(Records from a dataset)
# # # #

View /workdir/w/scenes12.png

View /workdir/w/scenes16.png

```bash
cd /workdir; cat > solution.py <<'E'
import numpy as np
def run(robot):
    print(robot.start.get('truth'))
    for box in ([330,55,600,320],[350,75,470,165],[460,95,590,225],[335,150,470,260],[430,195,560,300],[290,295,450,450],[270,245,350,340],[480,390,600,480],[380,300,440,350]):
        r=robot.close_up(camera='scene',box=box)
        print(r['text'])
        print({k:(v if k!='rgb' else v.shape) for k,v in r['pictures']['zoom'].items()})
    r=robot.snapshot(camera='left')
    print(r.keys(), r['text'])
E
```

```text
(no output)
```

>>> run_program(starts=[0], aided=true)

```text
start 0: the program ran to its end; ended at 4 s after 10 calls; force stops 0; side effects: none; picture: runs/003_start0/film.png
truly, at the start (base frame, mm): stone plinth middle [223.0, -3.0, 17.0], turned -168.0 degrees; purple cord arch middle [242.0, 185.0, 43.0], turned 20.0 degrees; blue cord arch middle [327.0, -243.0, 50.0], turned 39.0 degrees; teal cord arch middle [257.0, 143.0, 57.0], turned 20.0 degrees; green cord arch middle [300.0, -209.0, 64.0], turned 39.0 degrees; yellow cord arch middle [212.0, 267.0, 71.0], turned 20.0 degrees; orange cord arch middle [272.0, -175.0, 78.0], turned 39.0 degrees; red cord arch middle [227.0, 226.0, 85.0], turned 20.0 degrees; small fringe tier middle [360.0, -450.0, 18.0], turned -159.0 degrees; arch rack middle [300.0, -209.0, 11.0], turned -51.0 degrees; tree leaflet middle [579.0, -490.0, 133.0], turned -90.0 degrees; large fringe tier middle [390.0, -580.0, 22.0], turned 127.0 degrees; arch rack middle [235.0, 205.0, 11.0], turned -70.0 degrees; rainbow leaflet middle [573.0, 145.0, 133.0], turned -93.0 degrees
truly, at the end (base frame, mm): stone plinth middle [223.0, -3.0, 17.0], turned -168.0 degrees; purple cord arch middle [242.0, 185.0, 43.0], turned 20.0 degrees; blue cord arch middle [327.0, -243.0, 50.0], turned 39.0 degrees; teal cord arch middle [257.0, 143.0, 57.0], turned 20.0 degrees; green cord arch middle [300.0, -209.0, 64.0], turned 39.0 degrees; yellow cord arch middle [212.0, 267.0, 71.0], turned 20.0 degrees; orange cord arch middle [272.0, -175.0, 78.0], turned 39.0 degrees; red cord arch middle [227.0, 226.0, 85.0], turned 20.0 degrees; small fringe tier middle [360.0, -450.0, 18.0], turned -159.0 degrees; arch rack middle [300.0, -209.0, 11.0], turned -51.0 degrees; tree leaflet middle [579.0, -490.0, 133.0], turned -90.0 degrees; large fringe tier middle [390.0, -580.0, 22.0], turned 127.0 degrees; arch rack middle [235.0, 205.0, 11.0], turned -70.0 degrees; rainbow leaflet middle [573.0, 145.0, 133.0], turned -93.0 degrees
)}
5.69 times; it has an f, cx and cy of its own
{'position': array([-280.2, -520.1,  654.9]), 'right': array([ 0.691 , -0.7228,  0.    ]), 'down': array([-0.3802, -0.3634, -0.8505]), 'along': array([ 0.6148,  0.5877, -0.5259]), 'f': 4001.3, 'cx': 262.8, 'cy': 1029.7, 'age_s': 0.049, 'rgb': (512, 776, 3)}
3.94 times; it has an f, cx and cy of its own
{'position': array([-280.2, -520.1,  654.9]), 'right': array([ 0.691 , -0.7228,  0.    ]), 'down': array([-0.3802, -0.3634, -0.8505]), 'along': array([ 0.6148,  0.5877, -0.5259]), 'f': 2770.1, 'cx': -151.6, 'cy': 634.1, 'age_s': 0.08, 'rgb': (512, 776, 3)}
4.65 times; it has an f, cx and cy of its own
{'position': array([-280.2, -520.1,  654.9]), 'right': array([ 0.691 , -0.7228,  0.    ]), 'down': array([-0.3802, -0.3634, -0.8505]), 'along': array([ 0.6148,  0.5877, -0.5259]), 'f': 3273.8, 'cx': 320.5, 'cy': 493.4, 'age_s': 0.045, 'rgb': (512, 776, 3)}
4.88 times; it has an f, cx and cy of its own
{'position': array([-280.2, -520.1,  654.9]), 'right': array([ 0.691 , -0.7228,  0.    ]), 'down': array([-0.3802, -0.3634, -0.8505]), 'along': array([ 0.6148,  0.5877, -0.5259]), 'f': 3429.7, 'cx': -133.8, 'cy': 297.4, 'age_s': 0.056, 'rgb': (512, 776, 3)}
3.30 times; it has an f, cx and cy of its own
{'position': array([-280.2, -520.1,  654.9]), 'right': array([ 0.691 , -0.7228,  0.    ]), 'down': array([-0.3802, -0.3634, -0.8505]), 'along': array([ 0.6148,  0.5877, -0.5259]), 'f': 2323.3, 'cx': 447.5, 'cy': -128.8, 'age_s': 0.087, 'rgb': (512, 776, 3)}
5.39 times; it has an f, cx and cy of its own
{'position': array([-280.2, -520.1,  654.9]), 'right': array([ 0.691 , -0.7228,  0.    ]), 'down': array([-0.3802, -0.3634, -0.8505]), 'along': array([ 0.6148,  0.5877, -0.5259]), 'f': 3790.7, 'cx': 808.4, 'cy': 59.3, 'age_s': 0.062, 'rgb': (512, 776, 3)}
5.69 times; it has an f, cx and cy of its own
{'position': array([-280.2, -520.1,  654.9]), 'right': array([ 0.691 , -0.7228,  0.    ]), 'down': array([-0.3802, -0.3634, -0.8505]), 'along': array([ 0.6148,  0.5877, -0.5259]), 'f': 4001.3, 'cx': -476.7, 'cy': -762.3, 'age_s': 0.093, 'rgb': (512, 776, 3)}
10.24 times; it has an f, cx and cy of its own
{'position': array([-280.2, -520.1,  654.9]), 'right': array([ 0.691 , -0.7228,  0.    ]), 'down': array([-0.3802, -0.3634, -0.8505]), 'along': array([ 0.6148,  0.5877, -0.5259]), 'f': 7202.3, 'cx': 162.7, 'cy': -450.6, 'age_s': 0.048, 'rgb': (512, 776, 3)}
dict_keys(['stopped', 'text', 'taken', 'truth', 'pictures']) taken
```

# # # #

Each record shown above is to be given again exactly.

View /workdir/w/scenes12.png

View /workdir/w/scenes16.png

```bash
cd /workdir; cat > solution.py <<'E'
import numpy as np
def run(robot):
    print(robot.start.get('truth'))
    for box in ([330,55,600,320],[350,75,470,165],[460,95,590,225],[335,150,470,260],[430,195,560,300],[290,295,450,450],[270,245,350,340],[480,390,600,480],[380,300,440,350]):
        r=robot.close_up(camera='scene',box=box)
        print(r['text'])
        print({k:(v if k!='rgb' else v.shape) for k,v in r['pictures']['zoom'].items()})
    r=robot.snapshot(camera='left')
    print(r.keys(), r['text'])
E
```

```text
(no output)
```

>>> run_program(starts=[0], aided=true)

```text
start 0: the program ran to its end; ended at 4 s after 10 calls; force stops 0; side effects: none; picture: runs/003_start0/film.png
truly, at the start (base frame, mm): stone plinth middle [223.0, -3.0, 17.0], turned -168.0 degrees; purple cord arch middle [242.0, 185.0, 43.0], turned 20.0 degrees; blue cord arch middle [327.0, -243.0, 50.0], turned 39.0 degrees; teal cord arch middle [257.0, 143.0, 57.0], turned 20.0 degrees; green cord arch middle [300.0, -209.0, 64.0], turned 39.0 degrees; yellow cord arch middle [212.0, 267.0, 71.0], turned 20.0 degrees; orange cord arch middle [272.0, -175.0, 78.0], turned 39.0 degrees; red cord arch middle [227.0, 226.0, 85.0], turned 20.0 degrees; small fringe tier middle [360.0, -450.0, 18.0], turned -159.0 degrees; arch rack middle [300.0, -209.0, 11.0], turned -51.0 degrees; tree leaflet middle [579.0, -490.0, 133.0], turned -90.0 degrees; large fringe tier middle [390.0, -580.0, 22.0], turned 127.0 degrees; arch rack middle [235.0, 205.0, 11.0], turned -70.0 degrees; rainbow leaflet middle [573.0, 145.0, 133.0], turned -93.0 degrees
truly, at the end (base frame, mm): stone plinth middle [223.0, -3.0, 17.0], turned -168.0 degrees; purple cord arch middle [242.0, 185.0, 43.0], turned 20.0 degrees; blue cord arch middle [327.0, -243.0, 50.0], turned 39.0 degrees; teal cord arch middle [257.0, 143.0, 57.0], turned 20.0 degrees; green cord arch middle [300.0, -209.0, 64.0], turned 39.0 degrees; yellow cord arch middle [212.0, 267.0, 71.0], turned 20.0 degrees; orange cord arch middle [272.0, -175.0, 78.0], turned 39.0 degrees; red cord arch middle [227.0, 226.0, 85.0], turned 20.0 degrees; small fringe tier middle [360.0, -450.0, 18.0], turned -159.0 degrees; arch rack middle [300.0, -209.0, 11.0], turned -51.0 degrees; tree leaflet middle [579.0, -490.0, 133.0], turned -90.0 degrees; large fringe tier middle [390.0, -580.0, 22.0], turned 127.0 degrees; arch rack middle [235.0, 205.0, 11.0], turned -70.0 degrees; rainbow leaflet middle [573.0, 145.0, 133.0], turned -93.0 degrees
)}
5.69 times; it has an f, cx and cy of its own
{'position': array([-280.2, -520.1,  654.9]), 'right': array([ 0.691 , -0.7228,  0.    ]), 'down': array([-0.3802, -0.3634, -0.8505]), 'along': array([ 0.6148,  0.5877, -0.5259]), 'f': 4001.3, 'cx': 262.8, 'cy': 1029.7, 'age_s': 0.049, 'rgb': (512, 776, 3)}
3.94 times; it has an f, cx and cy of its own
{'position': array([-280.2, -520.1,  654.9]), 'right': array([ 0.691 , -0.7228,  0.    ]), 'down': array([-0.3802, -0.3634, -0.8505]), 'along': array([ 0.6148,  0.5877, -0.5259]), 'f': 2770.1, 'cx': -151.6, 'cy': 634.1, 'age_s': 0.08, 'rgb': (512, 776, 3)}
4.65 times; it has an f, cx and cy of its own
{'position': array([-280.2, -520.1,  654.9]), 'right': array([ 0.691 , -0.7228,  0.    ]), 'down': array([-0.3802, -0.3634, -0.8505]), 'along': array([ 0.6148,  0.5877, -0.5259]), 'f': 3273.8, 'cx': 320.5, 'cy': 493.4, 'age_s': 0.045, 'rgb': (512, 776, 3)}
4.88 times; it has an f, cx and cy of its own
{'position': array([-280.2, -520.1,  654.9]), 'right': array([ 0.691 , -0.7228,  0.    ]), 'down': array([-0.3802, -0.3634, -0.8505]), 'along': array([ 0.6148,  0.5877, -0.5259]), 'f': 3429.7, 'cx': -133.8, 'cy': 297.4, 'age_s': 0.056, 'rgb': (512, 776, 3)}
3.30 times; it has an f, cx and cy of its own
{'position': array([-280.2, -520.1,  654.9]), 'right': array([ 0.691 , -0.7228,  0.    ]), 'down': array([-0.3802, -0.3634, -0.8505]), 'along': array([ 0.6148,  0.5877, -0.5259]), 'f': 2323.3, 'cx': 447.5, 'cy': -128.8, 'age_s': 0.087, 'rgb': (512, 776, 3)}
5.39 times; it has an f, cx and cy of its own
{'position': array([-280.2, -520.1,  654.9]), 'right': array([ 0.691 , -0.7228,  0.    ]), 'down': array([-0.3802, -0.3634, -0.8505]), 'along': array([ 0.6148,  0.5877, -0.5259]), 'f': 3790.7, 'cx': 808.4, 'cy': 59.3, 'age_s': 0.062, 'rgb': (512, 776, 3)}
5.69 times; it has an f, cx and cy of its own
{'position': array([-280.2, -520.1,  654.9]), 'right': array([ 0.691 , -0.7228,  0.    ]), 'down': array([-0.3802, -0.3634, -0.8505]), 'along': array([ 0.6148,  0.5877, -0.5259]), 'f': 4001.3, 'cx': -476.7, 'cy': -762.3, 'age_s': 0.093, 'rgb': (512, 776, 3)}
10.24 times; it has an f, cx and cy of its own
{'position': array([-280.2, -520.1,  654.9]), 'right': array([ 0.691 , -0.7228,  0.    ]), 'down': array([-0.3802, -0.3634, -0.8505]), 'along': array([ 0.6148,  0.5877, -0.5259]), 'f': 7202.3, 'cx': 162.7, 'cy': -450.6, 'age_s': 0.048, 'rgb': (512, 776, 3)}
dict_keys(['stopped', 'text', 'taken', 'truth', 'pictures']) taken
```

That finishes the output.